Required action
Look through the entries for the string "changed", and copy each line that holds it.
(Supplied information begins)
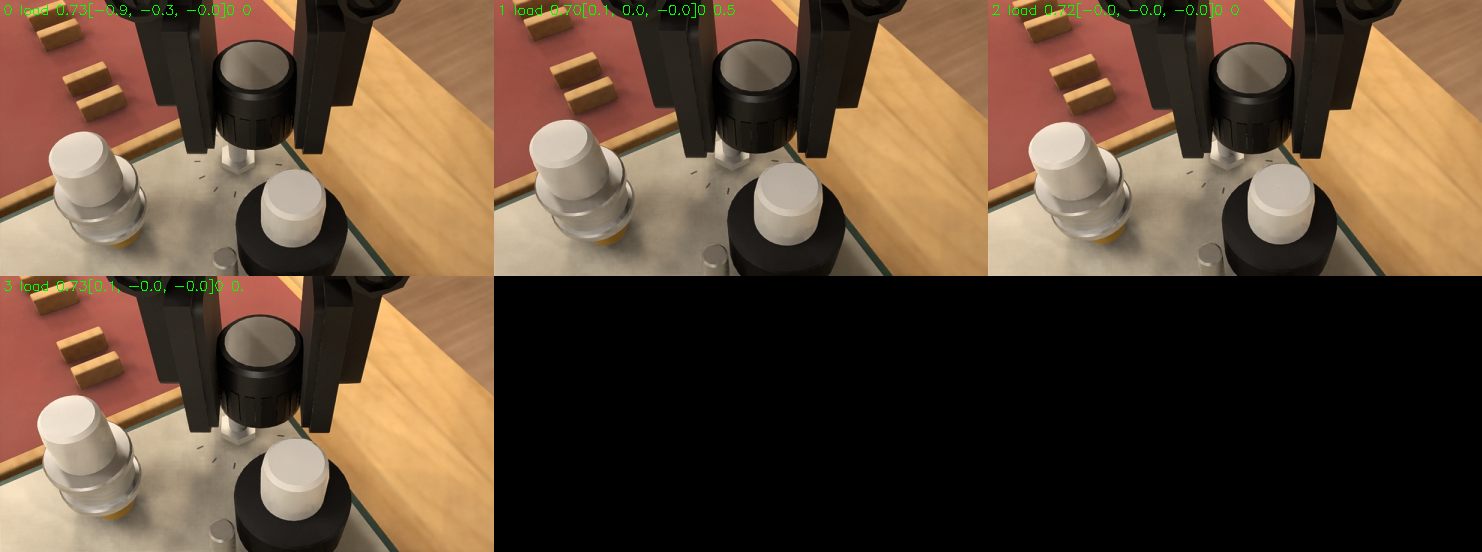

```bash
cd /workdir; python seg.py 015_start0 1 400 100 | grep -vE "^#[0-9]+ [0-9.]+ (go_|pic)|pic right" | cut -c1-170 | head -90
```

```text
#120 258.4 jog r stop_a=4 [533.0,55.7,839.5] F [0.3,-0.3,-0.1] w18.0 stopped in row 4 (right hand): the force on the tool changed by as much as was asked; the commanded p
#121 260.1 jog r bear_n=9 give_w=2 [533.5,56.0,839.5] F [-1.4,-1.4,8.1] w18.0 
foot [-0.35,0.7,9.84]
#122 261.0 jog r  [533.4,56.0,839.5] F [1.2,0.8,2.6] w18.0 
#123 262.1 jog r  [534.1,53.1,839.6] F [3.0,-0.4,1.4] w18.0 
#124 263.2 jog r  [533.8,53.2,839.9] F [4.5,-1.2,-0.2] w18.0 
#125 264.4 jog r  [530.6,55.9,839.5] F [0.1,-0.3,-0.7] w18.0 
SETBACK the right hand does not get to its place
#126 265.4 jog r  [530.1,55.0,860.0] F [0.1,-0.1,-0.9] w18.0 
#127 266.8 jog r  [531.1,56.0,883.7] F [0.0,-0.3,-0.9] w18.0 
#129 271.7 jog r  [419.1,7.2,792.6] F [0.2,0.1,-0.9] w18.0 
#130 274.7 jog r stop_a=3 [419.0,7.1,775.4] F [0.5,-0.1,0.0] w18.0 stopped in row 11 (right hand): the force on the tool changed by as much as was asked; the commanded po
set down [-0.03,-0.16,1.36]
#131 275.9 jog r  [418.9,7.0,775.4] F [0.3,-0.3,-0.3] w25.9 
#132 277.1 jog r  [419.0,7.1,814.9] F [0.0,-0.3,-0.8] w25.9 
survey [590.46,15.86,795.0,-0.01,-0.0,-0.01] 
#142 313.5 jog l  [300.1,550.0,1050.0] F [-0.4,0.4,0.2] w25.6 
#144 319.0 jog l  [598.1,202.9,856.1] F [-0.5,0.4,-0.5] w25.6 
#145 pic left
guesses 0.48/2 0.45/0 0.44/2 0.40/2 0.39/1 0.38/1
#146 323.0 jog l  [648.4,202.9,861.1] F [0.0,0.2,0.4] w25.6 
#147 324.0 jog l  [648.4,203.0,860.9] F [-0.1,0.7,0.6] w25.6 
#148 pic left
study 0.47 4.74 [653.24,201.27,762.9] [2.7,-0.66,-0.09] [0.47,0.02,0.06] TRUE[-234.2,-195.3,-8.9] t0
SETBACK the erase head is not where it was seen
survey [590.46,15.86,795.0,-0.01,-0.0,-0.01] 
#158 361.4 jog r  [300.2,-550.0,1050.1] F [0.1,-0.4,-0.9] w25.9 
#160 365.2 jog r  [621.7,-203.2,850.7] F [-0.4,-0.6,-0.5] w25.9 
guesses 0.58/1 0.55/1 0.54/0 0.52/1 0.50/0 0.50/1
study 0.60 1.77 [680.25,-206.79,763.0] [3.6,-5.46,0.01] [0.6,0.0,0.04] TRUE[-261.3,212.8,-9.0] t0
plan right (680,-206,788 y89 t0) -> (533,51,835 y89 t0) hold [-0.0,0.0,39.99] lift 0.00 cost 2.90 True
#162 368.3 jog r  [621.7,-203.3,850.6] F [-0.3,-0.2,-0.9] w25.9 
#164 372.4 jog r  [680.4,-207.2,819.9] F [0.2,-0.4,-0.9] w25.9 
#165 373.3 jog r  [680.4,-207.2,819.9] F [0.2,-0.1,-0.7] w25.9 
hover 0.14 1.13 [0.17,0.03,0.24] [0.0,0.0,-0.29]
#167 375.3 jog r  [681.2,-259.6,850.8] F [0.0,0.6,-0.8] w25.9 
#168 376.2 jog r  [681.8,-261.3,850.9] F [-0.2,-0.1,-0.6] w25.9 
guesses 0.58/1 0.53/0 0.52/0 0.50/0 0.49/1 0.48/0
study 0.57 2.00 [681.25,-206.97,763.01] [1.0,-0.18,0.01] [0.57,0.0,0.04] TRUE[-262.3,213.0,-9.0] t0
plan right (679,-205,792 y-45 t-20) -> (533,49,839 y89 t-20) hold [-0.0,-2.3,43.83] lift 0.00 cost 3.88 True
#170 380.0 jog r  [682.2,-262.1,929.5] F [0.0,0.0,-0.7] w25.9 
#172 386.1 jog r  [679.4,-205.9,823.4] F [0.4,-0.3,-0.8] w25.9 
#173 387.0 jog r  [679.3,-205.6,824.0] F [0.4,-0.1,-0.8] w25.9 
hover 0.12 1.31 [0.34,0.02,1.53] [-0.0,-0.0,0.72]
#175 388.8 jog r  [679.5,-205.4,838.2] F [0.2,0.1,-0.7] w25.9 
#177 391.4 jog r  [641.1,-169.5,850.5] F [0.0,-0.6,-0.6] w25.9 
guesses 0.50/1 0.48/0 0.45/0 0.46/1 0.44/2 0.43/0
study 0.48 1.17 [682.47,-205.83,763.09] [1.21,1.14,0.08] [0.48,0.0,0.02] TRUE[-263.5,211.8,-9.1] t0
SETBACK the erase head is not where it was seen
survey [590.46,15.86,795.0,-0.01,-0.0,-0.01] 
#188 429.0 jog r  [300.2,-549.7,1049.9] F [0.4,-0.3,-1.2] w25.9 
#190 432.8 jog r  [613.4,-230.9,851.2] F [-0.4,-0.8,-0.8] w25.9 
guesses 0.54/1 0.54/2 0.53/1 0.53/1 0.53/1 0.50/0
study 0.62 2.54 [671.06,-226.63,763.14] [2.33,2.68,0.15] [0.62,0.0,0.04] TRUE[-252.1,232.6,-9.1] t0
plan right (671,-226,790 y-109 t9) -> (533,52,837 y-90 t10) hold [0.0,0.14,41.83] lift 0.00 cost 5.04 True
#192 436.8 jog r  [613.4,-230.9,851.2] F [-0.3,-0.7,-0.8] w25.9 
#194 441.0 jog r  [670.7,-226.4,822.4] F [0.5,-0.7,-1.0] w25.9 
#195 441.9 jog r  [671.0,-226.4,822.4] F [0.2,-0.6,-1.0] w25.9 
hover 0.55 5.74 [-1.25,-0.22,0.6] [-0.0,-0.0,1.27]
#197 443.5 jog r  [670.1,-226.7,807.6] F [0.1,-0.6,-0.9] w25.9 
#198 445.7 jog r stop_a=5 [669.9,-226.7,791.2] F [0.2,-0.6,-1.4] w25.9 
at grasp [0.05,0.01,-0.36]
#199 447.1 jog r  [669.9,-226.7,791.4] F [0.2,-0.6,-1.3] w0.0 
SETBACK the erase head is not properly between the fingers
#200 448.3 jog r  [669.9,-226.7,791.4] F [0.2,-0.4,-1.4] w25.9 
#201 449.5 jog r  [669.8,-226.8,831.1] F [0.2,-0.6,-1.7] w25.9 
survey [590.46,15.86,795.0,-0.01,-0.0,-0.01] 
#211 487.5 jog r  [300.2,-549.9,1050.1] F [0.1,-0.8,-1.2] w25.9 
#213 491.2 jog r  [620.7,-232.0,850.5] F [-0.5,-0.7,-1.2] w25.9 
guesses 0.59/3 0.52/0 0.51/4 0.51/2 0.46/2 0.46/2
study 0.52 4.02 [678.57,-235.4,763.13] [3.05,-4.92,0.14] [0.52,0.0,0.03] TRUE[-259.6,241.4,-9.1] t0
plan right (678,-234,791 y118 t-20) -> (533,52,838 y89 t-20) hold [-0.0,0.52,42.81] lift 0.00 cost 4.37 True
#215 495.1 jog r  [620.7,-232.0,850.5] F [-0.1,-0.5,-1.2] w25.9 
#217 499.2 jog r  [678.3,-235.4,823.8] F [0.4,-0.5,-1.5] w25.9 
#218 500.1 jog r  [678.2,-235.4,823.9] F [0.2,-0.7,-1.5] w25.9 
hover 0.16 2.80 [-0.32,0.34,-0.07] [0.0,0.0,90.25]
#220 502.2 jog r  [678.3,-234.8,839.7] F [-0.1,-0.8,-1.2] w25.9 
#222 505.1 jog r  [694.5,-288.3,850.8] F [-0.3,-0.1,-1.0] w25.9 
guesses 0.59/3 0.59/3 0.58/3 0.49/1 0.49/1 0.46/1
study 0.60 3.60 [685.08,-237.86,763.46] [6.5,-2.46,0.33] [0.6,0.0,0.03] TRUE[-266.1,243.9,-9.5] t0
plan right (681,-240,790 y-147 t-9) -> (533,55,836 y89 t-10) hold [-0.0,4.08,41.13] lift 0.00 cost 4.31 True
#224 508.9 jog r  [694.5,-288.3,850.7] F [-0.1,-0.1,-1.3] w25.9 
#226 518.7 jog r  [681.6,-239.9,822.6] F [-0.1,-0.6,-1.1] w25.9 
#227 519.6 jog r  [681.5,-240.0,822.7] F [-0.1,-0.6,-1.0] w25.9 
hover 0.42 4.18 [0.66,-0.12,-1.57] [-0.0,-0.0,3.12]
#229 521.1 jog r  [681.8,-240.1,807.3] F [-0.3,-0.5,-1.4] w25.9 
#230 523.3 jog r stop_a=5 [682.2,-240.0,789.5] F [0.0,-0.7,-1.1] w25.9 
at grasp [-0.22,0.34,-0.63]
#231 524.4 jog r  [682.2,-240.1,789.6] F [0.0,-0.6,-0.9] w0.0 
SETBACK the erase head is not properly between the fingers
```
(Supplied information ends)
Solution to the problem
#120 258.4 jog r stop_a=4 [533.0,55.7,839.5] F [0.3,-0.3,-0.1] w18.0 stopped in row 4 (right hand): the force on the tool changed by as much as was asked; the commanded p
#130 274.7 jog r stop_a=3 [419.0,7.1,775.4] F [0.5,-0.1,0.0] w18.0 stopped in row 11 (right hand): the force on the tool changed by as much as was asked; the commanded po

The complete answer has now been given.